The number and volume of investments reached an all-time high during the period of 1999 to 2000, before falling back as the technology boom evaporated, the report notes. From 2001 to 2004, there was a progressive reduction in average deal size as the mix of venture investment changed from late-stage support of existing investments to earlier stage, and as venture investors in the sector became more cautious.

“The most popular sector for venture investment during the period was efficiency breakthrough, largely because of the perception that companies in this area can address large existing markets, often with products that offer cost savings, and therefore that it is possible to build entrepreneurial businesses within a venture time-frame even during a time of macroeconomic weakness,” it notes.

“The U.S. leads venture investing in clean energy by a substantial margin,” with a total investment of $942 million, nearly double that in Europe. The European figures are distorted by a small number of very large deals, such as the acquisition of Danish wind turbine blade manufacturer LM Glasfiber and the ratio over the past four years is three times higher in the U.S. than in Europe if that deal is excluded.
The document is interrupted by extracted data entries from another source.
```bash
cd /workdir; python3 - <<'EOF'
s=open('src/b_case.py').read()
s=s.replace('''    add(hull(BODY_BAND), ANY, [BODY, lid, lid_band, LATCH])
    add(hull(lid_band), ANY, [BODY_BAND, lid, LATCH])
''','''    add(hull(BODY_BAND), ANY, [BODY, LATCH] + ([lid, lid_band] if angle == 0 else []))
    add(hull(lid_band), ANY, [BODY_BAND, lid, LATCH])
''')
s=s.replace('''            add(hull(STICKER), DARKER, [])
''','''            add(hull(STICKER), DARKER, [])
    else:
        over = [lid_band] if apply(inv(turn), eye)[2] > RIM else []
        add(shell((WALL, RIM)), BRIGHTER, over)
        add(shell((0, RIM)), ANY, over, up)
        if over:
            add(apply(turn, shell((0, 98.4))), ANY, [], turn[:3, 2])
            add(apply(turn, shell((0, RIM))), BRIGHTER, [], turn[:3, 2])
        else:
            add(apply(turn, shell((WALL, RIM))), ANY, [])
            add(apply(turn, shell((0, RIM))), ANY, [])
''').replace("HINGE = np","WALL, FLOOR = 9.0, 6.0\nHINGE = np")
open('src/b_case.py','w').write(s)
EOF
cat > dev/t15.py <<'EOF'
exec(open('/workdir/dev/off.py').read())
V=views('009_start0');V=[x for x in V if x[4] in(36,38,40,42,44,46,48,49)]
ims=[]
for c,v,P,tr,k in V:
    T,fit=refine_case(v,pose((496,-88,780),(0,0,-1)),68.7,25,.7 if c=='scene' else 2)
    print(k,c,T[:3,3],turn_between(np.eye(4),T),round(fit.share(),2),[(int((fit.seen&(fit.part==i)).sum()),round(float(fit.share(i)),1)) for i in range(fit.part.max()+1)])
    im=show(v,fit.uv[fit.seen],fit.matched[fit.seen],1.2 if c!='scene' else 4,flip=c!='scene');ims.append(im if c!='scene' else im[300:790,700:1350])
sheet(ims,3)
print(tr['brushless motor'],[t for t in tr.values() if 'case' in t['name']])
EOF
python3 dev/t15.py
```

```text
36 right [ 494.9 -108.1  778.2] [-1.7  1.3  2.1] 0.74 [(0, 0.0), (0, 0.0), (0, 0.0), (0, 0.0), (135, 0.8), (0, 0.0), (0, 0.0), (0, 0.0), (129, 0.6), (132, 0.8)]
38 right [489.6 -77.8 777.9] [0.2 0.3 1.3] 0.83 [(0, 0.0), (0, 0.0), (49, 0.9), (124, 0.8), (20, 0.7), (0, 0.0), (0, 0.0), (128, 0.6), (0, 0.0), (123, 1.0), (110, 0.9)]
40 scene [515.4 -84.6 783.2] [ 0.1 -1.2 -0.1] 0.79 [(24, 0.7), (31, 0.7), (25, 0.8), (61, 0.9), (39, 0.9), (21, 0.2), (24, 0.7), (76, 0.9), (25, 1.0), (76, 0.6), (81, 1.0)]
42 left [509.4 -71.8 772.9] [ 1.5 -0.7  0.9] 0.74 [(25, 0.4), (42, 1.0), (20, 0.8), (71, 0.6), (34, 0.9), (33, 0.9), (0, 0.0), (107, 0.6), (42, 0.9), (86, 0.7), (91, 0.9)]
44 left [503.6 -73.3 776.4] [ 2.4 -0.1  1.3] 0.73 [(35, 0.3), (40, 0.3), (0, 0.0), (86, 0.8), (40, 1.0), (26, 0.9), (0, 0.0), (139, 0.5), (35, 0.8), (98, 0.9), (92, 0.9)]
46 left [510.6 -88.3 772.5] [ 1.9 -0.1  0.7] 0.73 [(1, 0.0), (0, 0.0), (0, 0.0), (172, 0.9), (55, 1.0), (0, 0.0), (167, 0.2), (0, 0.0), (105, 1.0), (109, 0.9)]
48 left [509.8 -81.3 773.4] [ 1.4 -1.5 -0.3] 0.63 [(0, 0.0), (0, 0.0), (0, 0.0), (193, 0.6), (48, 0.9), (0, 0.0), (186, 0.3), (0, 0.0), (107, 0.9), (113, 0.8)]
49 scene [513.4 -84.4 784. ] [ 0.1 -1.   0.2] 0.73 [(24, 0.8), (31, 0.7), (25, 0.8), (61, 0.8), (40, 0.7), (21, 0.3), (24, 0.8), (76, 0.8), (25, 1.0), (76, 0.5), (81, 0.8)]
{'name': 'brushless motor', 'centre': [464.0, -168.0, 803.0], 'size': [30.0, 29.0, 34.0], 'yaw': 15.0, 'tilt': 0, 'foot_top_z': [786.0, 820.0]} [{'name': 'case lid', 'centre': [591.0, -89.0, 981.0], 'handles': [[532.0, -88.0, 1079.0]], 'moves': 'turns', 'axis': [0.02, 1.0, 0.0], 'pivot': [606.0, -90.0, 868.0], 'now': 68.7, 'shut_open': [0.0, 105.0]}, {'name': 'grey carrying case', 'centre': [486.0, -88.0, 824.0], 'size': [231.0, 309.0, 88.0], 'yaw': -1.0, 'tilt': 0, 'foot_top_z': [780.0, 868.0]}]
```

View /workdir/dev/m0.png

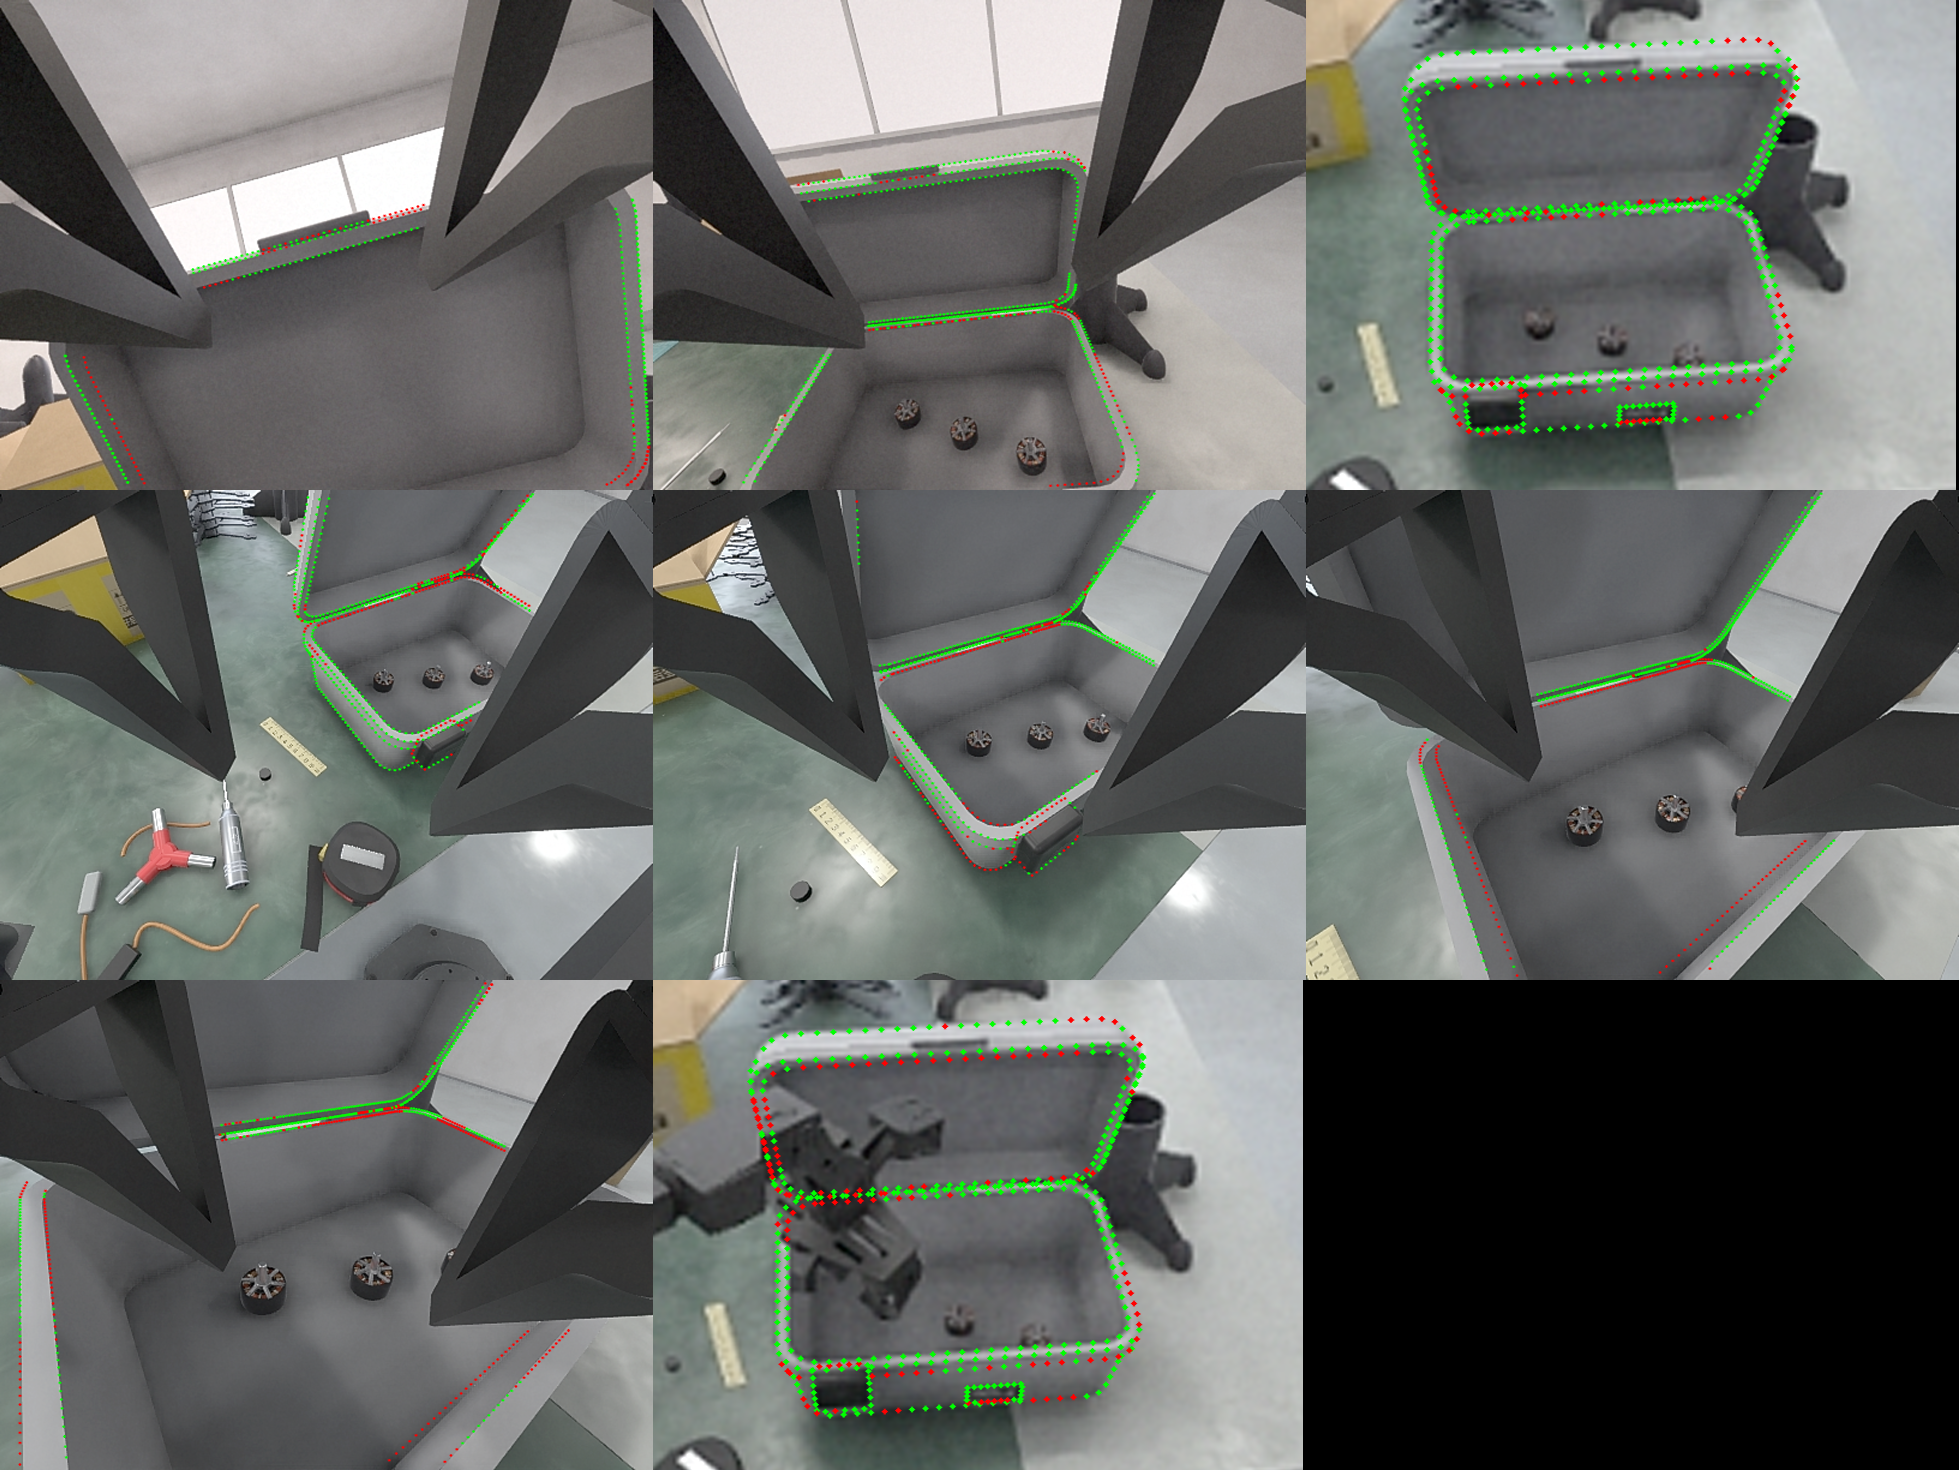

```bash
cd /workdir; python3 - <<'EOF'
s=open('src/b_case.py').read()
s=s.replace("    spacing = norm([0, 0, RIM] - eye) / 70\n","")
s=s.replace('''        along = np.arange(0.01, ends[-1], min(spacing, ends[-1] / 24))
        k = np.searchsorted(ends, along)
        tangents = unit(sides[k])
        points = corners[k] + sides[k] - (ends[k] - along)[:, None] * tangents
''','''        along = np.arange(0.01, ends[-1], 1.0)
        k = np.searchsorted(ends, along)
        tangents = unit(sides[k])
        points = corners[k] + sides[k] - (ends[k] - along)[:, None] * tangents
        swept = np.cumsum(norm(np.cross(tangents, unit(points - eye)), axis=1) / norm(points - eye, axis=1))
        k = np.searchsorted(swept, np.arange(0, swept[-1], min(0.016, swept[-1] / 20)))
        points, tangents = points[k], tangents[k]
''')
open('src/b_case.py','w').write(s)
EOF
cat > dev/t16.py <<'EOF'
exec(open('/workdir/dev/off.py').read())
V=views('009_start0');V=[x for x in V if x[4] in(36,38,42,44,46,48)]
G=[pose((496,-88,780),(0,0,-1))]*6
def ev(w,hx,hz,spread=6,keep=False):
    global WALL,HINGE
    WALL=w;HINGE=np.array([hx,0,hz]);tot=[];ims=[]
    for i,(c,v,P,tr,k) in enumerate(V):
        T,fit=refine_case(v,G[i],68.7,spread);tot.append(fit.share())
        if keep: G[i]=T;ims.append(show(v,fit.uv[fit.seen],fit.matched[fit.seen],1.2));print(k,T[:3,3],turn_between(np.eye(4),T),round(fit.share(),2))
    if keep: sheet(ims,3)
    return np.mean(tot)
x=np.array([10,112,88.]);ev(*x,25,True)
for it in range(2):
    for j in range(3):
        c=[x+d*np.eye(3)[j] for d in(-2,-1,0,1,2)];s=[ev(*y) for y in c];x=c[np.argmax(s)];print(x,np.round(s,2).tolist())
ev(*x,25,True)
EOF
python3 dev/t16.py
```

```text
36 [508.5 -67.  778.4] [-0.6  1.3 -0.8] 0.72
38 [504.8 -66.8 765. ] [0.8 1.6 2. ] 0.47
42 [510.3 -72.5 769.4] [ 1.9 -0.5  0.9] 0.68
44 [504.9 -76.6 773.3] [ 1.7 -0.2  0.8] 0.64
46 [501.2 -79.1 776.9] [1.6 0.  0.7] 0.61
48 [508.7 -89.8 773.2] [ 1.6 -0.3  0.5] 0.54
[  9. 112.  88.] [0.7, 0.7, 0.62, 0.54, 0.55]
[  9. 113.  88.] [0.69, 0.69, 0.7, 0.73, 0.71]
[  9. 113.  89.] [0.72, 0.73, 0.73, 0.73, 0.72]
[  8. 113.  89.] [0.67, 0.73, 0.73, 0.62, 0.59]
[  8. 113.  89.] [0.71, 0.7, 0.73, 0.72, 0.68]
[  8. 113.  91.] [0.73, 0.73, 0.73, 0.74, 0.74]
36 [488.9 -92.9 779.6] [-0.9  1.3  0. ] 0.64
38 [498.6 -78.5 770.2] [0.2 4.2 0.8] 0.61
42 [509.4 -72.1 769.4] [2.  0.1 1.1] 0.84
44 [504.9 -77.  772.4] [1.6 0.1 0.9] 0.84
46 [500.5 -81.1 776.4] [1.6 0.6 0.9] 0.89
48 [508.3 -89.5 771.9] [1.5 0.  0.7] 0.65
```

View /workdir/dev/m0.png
“Several venture-funded European companies have also gone on to lead the consolidation of the wind sector, such as Vestas Wind Systems, and Bonus Energy, which is now part of Siemens,” and

“The most damaging aspect of renewable energy legislation in Europe is not that it is not uniform across countries (entrepreneurs, after all, will pick attractive countries in which to operate) but that it is not stable over time,” the report warns. Incentives and programs “are short-lived, increasing the perception of risk among investors,” and NEF wants assured access to markets for clean energy suppliers, reduction of removal of taxation on clean energy products and services, removal of regulatory and legislative barriers to clean energy, mandates to introduce net metering (“perhaps the single biggest hurdle to the introduction of renewable energy into our electricity generation mix”), and an end to subsidies for fossil-based energy.

It recommends a mandate for clean energy use in public procurement, a resistance to the urge to create green funds (“there is little evidence that state and regional development funds contribute to successful business-building”), a decoupling of incentive programs from social and political goals, and ensure a level playing field for start-ups in attracting research funds.

“There is no single new technology which will solve the world’s energy needs,” it concludes. “The solar energy sector is already substantial - cost reductions through new technologies or through increased manufacturing scale should see it breaking into new areas of energy demand over the coming decades,” while wind “has had the biggest impact on our energy usage patterns over the past decade” and the next decade will see “continued activity, particularly in developing countries and offshore.”